Why has this happened – this loss?
Why has this happened – this being spared from loss?
What, as our lives were spared, are our lives for?
What will you do with, how will you use this time?
A novel experience, this guilt, this sense of time debt, the debt unserviced, accruing, unpaid. The infant at the breast, her elder brother, their big sister, each of them has employed the time, each has grown and grown, grown and learned, grown and created a family. Throughout all Annette has been their home.
What have I not attended to?
I must listen to the pipes. When the pipes, the pipes are calling I must listen. I must not wash my hands of practical matters. The practical reality was shrapnel of exploding wine bottles stacked next to the suckling chair, next to the Sesame watchers. Those jagged fragments were flung with force from floor through the ceiling into the roof space. Grenades of glass shattered the room of milk and sesame and soft infant flesh.

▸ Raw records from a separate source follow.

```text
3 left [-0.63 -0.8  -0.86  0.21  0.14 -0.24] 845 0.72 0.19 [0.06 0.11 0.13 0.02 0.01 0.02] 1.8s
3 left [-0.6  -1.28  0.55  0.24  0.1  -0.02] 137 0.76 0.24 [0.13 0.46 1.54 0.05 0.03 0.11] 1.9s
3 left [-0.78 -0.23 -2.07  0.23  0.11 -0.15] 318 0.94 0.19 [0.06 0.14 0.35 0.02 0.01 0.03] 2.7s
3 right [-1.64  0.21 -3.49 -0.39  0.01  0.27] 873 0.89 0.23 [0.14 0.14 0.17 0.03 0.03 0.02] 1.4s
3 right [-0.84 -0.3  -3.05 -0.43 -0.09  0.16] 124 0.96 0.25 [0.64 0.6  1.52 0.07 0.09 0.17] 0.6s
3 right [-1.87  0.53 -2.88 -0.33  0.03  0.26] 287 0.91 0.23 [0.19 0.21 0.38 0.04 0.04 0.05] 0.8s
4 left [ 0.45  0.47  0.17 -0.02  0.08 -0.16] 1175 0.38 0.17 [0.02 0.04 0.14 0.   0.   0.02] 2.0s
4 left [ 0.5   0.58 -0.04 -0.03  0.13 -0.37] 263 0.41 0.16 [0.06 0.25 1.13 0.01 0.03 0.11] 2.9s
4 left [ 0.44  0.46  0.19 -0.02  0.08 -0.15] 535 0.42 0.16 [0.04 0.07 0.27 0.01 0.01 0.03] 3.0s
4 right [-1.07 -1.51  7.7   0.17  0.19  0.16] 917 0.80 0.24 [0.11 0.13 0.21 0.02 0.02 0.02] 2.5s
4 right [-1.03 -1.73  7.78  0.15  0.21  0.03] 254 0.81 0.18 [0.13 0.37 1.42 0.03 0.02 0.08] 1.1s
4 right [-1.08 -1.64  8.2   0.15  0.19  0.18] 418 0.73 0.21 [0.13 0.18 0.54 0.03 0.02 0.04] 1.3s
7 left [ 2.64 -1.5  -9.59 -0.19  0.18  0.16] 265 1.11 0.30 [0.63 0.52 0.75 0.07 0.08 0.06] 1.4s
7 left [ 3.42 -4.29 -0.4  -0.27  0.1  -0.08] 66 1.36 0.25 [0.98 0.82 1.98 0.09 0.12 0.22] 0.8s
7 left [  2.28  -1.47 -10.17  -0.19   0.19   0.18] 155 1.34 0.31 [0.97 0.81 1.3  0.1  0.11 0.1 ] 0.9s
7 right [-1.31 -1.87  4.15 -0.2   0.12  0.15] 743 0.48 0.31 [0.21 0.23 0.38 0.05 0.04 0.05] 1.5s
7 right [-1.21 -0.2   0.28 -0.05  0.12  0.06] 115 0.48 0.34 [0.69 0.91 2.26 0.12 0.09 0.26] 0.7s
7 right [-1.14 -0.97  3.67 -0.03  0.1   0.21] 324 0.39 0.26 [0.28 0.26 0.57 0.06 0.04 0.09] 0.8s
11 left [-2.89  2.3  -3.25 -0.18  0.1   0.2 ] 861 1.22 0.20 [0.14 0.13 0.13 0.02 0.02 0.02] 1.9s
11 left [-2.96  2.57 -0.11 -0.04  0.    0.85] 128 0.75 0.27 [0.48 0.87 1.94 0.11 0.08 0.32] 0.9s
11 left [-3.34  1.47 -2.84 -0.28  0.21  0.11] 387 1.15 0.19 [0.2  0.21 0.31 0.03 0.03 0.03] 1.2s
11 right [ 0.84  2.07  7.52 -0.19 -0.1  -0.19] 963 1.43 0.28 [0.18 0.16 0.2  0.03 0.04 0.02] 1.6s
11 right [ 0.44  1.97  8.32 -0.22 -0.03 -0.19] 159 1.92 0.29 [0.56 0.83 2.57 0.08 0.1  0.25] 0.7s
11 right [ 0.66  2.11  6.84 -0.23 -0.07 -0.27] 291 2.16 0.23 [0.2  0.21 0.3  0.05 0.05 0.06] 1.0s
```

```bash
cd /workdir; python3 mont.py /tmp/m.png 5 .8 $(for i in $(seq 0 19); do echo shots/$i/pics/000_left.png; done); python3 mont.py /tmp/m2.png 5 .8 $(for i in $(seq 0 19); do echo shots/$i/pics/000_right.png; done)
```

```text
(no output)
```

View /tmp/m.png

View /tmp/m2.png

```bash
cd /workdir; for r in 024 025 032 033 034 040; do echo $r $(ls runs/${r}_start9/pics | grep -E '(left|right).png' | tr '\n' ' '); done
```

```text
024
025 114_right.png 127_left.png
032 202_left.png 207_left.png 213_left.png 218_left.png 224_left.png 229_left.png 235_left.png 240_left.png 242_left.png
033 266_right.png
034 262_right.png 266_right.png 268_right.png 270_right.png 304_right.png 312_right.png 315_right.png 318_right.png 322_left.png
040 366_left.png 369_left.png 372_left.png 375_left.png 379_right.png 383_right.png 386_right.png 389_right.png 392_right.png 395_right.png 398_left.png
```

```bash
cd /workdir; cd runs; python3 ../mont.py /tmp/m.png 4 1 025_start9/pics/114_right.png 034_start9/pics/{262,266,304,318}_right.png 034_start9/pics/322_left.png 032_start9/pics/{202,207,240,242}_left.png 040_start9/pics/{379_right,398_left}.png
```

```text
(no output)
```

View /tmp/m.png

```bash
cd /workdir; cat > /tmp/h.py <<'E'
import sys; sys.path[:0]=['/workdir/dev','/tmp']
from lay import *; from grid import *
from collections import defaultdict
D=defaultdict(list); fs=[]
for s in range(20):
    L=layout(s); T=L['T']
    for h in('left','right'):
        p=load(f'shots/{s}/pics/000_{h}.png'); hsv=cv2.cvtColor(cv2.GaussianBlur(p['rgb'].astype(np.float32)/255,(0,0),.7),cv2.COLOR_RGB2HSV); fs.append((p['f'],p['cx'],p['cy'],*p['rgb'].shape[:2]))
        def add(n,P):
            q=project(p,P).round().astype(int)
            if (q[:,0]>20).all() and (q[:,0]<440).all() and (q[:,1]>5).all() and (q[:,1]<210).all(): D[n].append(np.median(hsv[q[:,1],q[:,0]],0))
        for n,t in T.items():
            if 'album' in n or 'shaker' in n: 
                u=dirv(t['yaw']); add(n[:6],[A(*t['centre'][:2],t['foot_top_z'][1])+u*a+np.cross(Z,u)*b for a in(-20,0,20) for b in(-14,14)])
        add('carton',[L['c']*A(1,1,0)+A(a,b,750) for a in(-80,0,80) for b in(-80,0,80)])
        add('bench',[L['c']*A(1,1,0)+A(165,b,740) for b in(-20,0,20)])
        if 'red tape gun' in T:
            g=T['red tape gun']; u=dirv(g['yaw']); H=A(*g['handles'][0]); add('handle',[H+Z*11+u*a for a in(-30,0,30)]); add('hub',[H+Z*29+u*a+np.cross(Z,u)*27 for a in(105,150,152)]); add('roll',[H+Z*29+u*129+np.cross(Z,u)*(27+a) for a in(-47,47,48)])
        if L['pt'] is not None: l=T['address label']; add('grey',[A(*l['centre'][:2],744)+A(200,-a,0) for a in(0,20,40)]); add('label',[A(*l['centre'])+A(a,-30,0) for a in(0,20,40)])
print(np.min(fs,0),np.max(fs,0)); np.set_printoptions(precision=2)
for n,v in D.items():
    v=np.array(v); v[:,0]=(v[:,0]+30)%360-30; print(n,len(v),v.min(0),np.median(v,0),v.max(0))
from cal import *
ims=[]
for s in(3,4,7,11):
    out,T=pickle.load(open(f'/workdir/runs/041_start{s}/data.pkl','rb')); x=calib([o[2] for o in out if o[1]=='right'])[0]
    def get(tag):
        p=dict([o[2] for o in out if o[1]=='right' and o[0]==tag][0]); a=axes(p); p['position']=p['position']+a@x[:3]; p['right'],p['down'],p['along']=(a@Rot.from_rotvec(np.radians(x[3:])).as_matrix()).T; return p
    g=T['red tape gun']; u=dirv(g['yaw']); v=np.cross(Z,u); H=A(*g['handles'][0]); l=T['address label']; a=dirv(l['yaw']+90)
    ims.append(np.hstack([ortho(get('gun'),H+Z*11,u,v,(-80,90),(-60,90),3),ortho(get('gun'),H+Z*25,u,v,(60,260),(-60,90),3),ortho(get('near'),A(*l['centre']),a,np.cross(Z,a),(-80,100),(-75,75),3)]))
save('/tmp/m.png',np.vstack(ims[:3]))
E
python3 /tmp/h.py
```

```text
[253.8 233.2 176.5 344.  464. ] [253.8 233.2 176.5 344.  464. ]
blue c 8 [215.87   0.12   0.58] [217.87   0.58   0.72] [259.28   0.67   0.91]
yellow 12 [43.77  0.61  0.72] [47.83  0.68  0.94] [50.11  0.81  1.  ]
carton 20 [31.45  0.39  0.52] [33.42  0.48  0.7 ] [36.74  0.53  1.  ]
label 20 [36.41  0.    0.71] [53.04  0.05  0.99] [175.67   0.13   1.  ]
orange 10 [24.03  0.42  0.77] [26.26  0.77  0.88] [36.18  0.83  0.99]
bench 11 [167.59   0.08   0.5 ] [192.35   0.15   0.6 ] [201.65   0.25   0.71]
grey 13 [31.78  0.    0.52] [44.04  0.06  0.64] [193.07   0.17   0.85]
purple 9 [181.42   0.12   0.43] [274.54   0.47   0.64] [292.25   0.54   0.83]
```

I must learn from the steam. Steam, as Lynne might put it, is smoke – and where there’s smoke, there’s fire. The steam warned me: get your loved ones to safety, far from the fire.
Why live? Why us? These teasing whys tease. Abstruse abstractions, they distract from the concrete, the practical.
And Annette? Annette is where truth is writ plain and practical. The truth lies with Annette.
These musings are, as I suggested at the beginning, the children of the muse melatonin. I am in foreign territory here, lost, perhaps even found, somewhere between memory and regret.
As if to answer the questions of the dark, questions I never spoke aloud, my host passes me ‘The Descent’, a poem of William Carlos Williams:
No defeat is made up entirely of defeat –
Since the world it opens up is always a place
Formerly unsuspected.
A world lost, a world unsuspected
Beckons to new places
And no whiteness (lost) is so white as the memory
Of whiteness.
The small hours are open season in the mind and the mind as many areas of unfinished thinking. This sounds like a very strong and devastating area to revisit. Our only near experience was when we received a midwinter call on holiday to say that our house was full of water (burst pipes in the loft). I counted heads and was simply thankful, my husband felt responsible for our shelter and was devastated. Our youngest daughter, aged five, whose bedroom had no floor or ceiling, was sick each morning for some time, both children regressed to wetting at night. On sleepless nights I sometimes think I hear water – though there are no longer pipes in the roof! I hope the jet-lag fades soon and these memories are packed away where they belong.